There have been some high highs and low lows for Jac Caglianone since being drafted by the Royals. He blitzed through the minors spending just 29 games in A ball, 38 in AA, and 12 in AAA before debuting with the big league club last June. That debut did not follow the stratospheric trajectory of his minor league experience. This season, Jac has gotten another chance to show that he belongs. So far, he is taking advantage of it.
Caglianone’s 2026 numbers are not going to jump off the page at anyone. His line of .263/.344/.425 is definitely in the good-but-not-great category. However, it is leaps and bounds better than his line of .157/.237/.295 last year.
These raw numbers are not what I am starting to get excited about, though the on-base percentage is much higher so far than I was expecting. It is the underlying numbers, both offensive and defensive, that suggest he is developing into a solid everyday player. Here are his Baseball Savant percentiles in 2025 vs. 2026 to help illustrate what I mean.
Jac has improved his overall skillset almost across the entire board. He is still a flawed player, mostly because of hi chase rate, whiff rate, and K%. However, he has elite exit velocity and is now getting to it at a much higher frequency. That has pushed his expected stats up into the area where it looks like he is going to be a well above-league-average hitter.
On top of that, his fielding is much, much better than last year. The arm strength was always there, the accuracy is starting to come too, so his throwing looks like it is going to be quite the weapon in right field. A full offseason of preparation to play outfield has also improved his range value immensely and he looks way more comfortable running around in the grass. We do not have a large enough sample size to say he is an above-average defender yet, but he has been so much better than last year that I am optimistic he will, at the very least, not be a liability out there. He even improved his sprint speed over last year, though that is more on a percentile basis than actually changing the top end speed. He is never going to be a burner running down balls deep in the gaps at that size.
Caglianone’s Weighted On-Base Average (wOBA), which evaluates offensive production based on actual outcomes, is encouraging so far. He ranks 122nd out of 274 MLB hitters with a wOBA of .330. His expected weighted on-base average (xwOBA) – a metric that estimates offensive production based on quality of contact, strikeouts, and walks – is .341, ranking him as well above-average among MLB hitters.
That expected value is predicated on how hard he hits the ball plus being able to barrel the ball much more often than last year. Going from a 12% barrel rate to 17% may not sound like a ton to most people, but that is a 42.5% improvement and enough to put him in the elite. We knew he could hit the ball hard and now he is accessing that ability much more frequently.

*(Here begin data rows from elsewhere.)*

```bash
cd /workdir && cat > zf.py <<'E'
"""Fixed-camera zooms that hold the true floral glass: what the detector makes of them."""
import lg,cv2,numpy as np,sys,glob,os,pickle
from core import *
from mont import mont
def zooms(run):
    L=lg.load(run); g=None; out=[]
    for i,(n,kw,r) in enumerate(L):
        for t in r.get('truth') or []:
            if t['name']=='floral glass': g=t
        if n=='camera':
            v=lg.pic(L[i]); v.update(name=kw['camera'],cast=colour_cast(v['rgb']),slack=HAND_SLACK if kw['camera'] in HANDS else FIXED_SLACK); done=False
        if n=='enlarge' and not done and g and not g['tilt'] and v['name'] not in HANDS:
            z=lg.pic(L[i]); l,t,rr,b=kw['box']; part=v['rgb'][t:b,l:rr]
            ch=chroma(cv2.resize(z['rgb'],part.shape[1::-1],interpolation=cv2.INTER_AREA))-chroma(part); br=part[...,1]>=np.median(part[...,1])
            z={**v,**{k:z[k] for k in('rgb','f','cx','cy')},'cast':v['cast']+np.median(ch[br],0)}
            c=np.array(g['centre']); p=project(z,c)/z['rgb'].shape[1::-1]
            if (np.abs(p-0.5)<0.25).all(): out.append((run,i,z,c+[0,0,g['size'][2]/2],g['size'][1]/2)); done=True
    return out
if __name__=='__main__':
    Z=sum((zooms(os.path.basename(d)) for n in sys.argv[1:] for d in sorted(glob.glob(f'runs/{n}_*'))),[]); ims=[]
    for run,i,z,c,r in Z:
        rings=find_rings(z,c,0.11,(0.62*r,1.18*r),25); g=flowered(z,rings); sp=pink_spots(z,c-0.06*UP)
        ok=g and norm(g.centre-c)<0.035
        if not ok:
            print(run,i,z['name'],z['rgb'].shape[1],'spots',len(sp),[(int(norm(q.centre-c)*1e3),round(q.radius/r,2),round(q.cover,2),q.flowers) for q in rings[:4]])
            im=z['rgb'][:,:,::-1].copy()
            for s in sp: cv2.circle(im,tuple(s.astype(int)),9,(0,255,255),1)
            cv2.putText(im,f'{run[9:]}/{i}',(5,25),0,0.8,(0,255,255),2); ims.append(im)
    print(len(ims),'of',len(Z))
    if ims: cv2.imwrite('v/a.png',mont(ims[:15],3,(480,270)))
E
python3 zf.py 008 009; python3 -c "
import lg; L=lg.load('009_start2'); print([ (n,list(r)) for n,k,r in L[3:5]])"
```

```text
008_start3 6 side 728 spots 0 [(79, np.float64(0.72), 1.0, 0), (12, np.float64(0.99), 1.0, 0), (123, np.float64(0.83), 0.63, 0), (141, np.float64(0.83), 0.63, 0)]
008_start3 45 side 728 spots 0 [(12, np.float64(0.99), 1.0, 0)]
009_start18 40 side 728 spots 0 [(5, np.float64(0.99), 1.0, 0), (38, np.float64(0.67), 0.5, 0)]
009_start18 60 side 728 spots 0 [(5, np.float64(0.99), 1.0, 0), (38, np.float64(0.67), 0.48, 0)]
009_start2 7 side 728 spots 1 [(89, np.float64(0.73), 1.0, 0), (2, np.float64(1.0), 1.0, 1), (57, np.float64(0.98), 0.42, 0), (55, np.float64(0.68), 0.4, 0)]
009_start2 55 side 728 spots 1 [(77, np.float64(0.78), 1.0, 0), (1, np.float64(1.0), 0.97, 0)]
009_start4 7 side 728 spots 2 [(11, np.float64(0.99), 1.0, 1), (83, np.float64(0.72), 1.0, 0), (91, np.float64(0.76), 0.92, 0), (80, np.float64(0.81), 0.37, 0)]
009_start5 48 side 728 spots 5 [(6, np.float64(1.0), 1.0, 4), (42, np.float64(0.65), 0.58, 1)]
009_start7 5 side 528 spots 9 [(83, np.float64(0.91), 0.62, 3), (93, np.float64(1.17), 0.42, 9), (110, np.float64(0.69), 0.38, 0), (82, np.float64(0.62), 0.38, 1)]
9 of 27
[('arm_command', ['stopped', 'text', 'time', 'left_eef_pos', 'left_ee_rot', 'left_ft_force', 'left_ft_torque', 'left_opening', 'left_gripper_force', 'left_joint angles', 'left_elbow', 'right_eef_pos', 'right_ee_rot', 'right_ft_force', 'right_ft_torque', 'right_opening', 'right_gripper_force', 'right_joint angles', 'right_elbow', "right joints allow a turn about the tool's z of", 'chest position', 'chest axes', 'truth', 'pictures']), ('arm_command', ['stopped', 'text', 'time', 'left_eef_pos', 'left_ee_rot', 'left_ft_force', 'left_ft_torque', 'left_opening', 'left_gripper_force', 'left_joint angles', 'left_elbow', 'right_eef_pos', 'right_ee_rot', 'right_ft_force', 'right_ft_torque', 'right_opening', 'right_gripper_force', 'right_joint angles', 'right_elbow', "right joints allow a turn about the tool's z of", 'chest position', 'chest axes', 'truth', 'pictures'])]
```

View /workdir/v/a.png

The main reason he has not posted elite numbers yet has to do with his chase rate, swing and miss rate, and his launch angle. He is chasing less than last year, so that is exciting even if he is still below-average. This might mean he will progress to a higher peak as he swings at better pitches, but for now he is still missing and striking out too much. The launch angle is the one that is keeping the balls from leaving the park in droves. A miniscule 3.8 degree launch angle is just not where you want a power hitter to be – Eric Hosmer struggled with this during his career. For Caglianone to become the 40+ home run monster we all want him to be, the ball has to get in the air more.
If you chart every ball he has put in play so far, the trend line is slightly positively sloped, but modestly enough that without the line it is hard to tell any trend at all. For Cags to become the Royals’ fearsome middle of the order slugger, this needs to have way fewer negative angles and many more in that 10 to 40 degree range.
As Jac is right now, he is on pace to end the season around 2-3 Wins Above Replacement. That means he is playing as an average-to-slightly above-average everyday major leaguer, despite the flaws. He just turned 23 a few months ago and his progression, plus his power potential, indicates that he is almost certainly going to be a good player. It looks like he may have already surpassed his lower-end threshold.
If he is now an above-average hitter, and an average-ish defensive right fielder, then he is a solid player the Royals can depend on for the next half decade. But he has to get the K% below 30% to pull that off. His ceiling is still very high, and I think we have a decent chance of witnessing something special with the combination of Bobby Witt Jr., Maikel Garcia, Carter Jensen, and Jac. After last season, Cags was the one that seemed like it just might not happen, but now I am fairly optimistic he is one of the cornerstones that this team can build on.